Experience (1 year) of G-CSF biosimilars in PBSCT for lymphoma and myeloma patients

The costs of medical care are always increasing. To limit them, several pharmaceutical laboratories have developed substitutes of effective, but costly, products. They have produced biosimilars of G-CSF-like filgrastim—Neupogen from Amgen pharmaceutical (Thousand Oaks, CA, USA). The methods of synthesis are quite different from the synthesis of the original product because they utilise bacterial support to yield new bioproducts with lower costs, but that induces modifications of the molecules like glycosylation and phosphorylation.^{1, 2} But, final products already seem to be as effective as the classical version of G-CSF. Despite the limited number of prospective studies in the field of haematology, these biosimilars were awarded the same authorisations of use as those of the original product. There are few data available on the use of biosimilars of filgrastim in PBSCT.^{3, 4} Because of the potentially decreased costs, biosimilars of G-CSF have become available in our hospital. Over the course of a year, we have used these products for patients with lymphoma and myeloma who underwent PBSCT. We initiated a retrospective study comparing the efficacy on BM recovery with the use of biosimilars of G-CSF vs a historical cohort of patients.⁵

We identified 88 consecutive patients who underwent PBSCT in our centre: 50 patients were treated with classical G-CSF (25 with lymphoma and 25 with myeloma) and 38 patients (25 with lymphoma and 13 with myeloma) received biosimilars of G-CSF. Patient characteristics are summarised in Table 1. Patients with lymphoma received a BEAM conditioning regimen, and myeloma patients were treated with a melphalan (140 or 200 mg/m²) conditioning regimen. The injection of G-CSF began at day 5 after PBSCT injection. We evaluated eight clinical parameters: the number of G-CSF injections, the number of days of hospitalisation, the number of units of red blood cell or platelet transfusions, the days on which body temperature exceeded 38 °C, the days of parenteral nutrition, the weight loss and the hospitalisation costs.
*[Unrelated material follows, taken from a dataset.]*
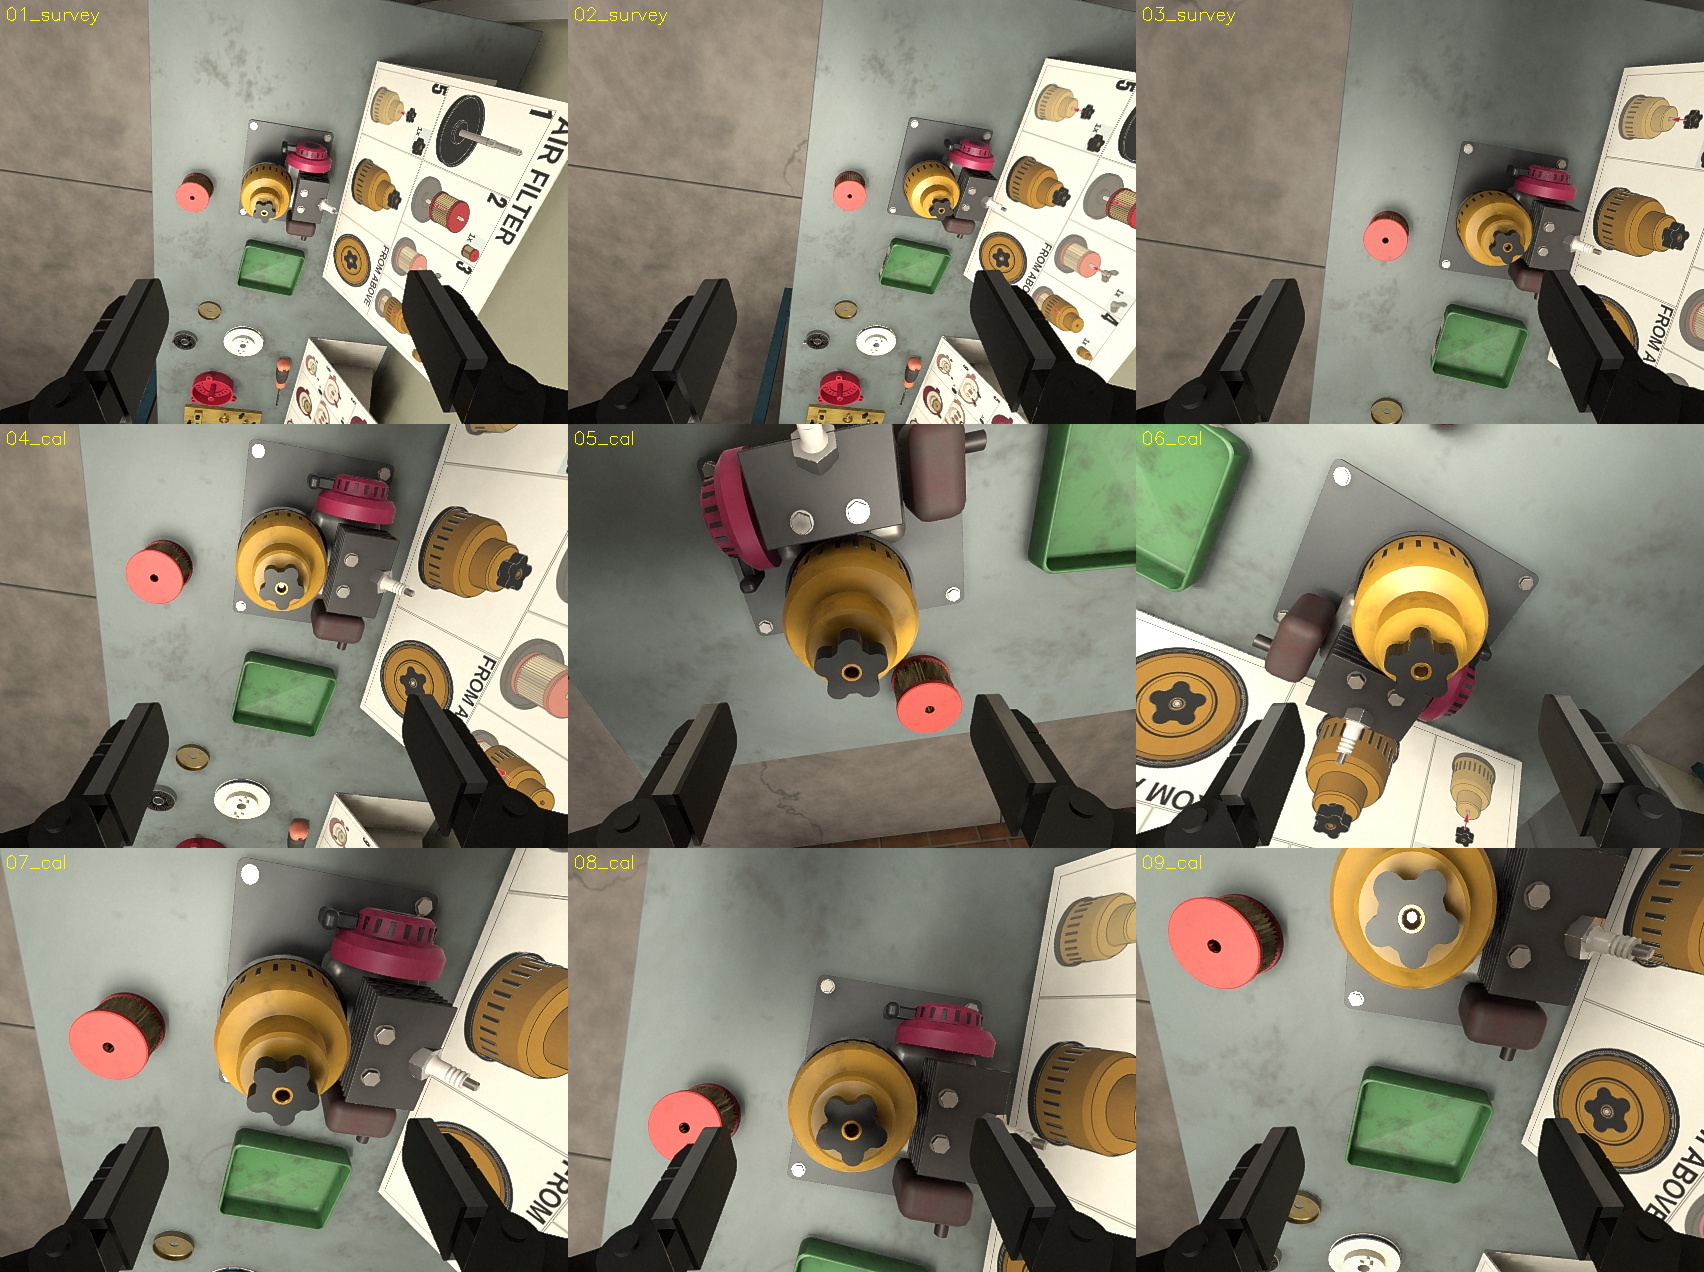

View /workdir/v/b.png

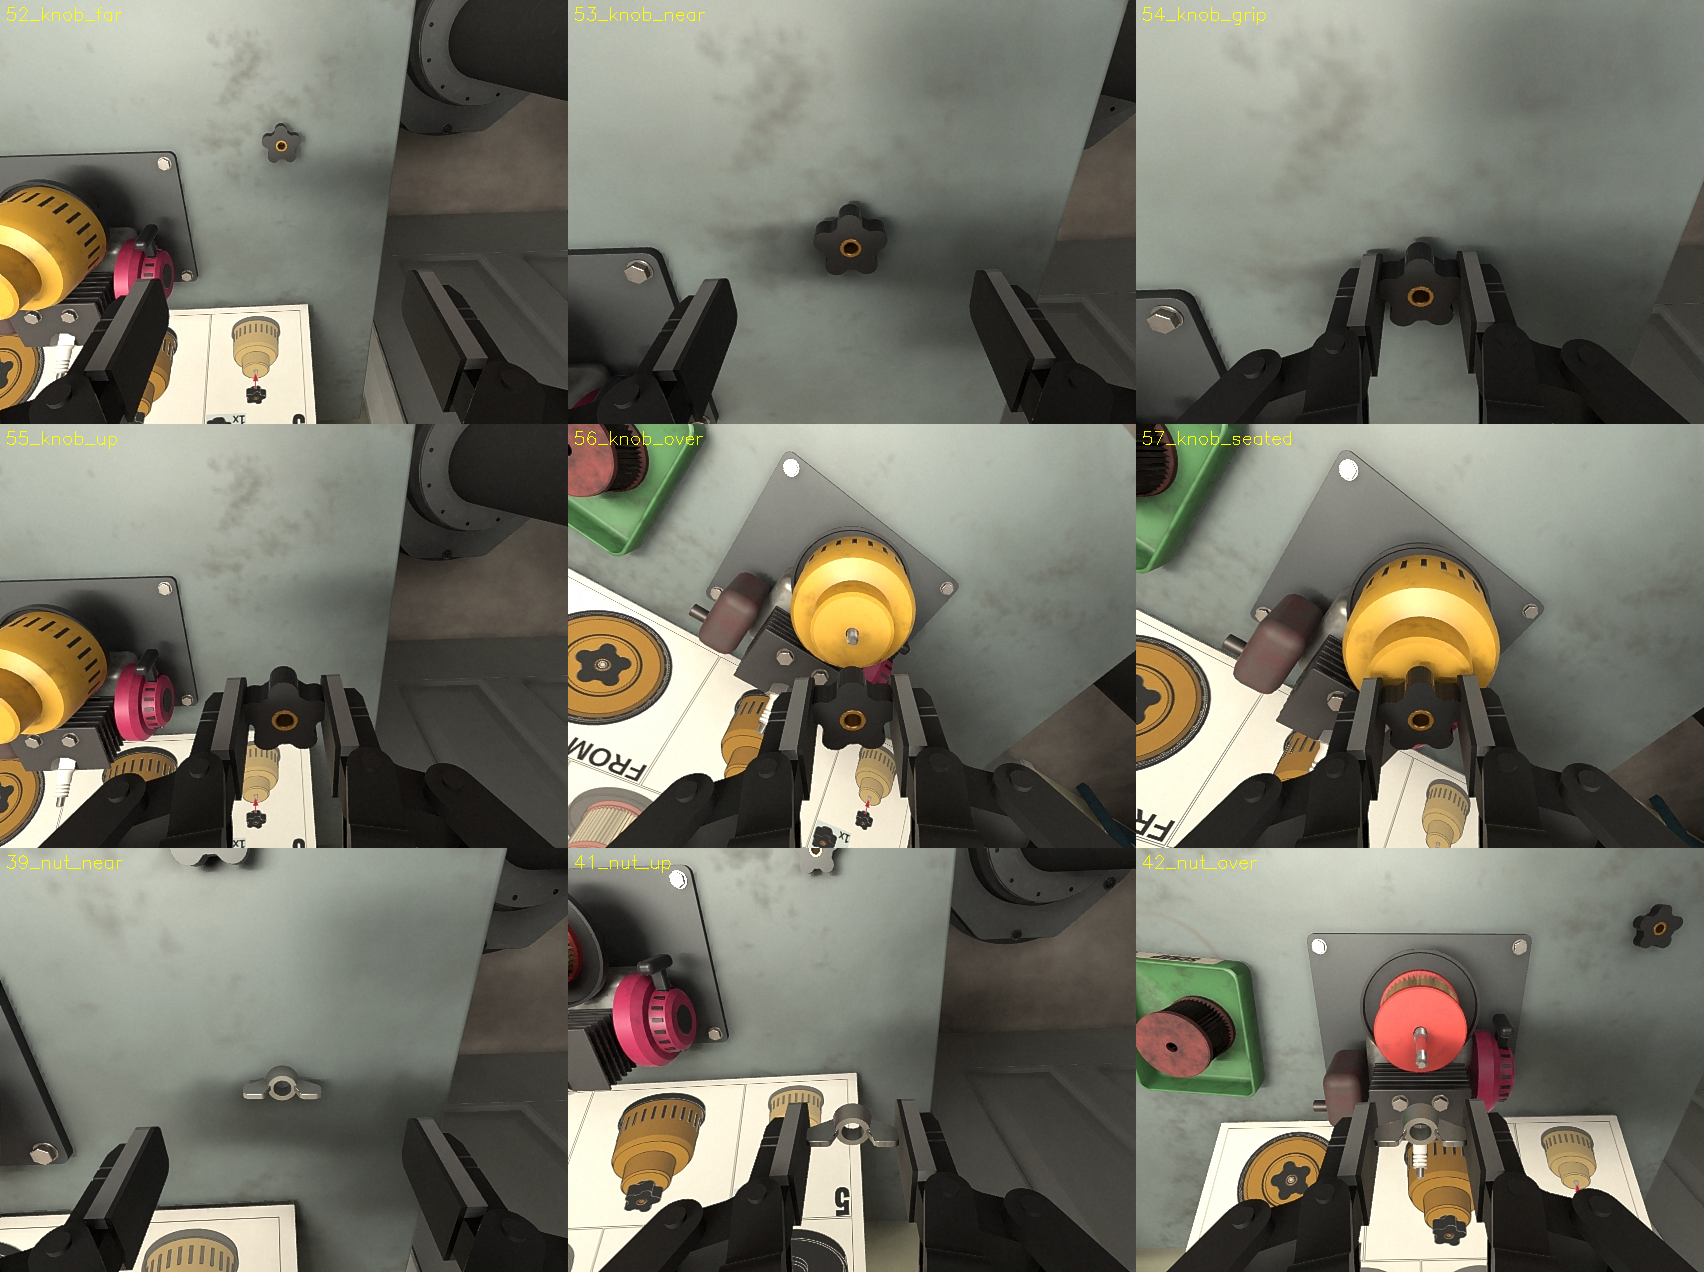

We also studied four biological parameters: the number of CD34+ cells injected, the days on which leucocyte counts were less than 1 × 10⁹ cells/L, the days on which Hb was less than 90 g/L or platelet counts were less than 50 × 10⁹/L. No differencies appeared in the global characteristics of the two groups of patients (Table 1). Furthermore, the numbers of CD34+ cells injected were identical in each subgroup. Despite the apparent superiority of classical G-CSF stimulation, we did not observe statistically significant differences for the 12 parameters studied between the two groups of patients with lymphoma and myeloma. Only one patient from the biosimilar group died from transplantation-related mortality. These data are summarised in Table 2.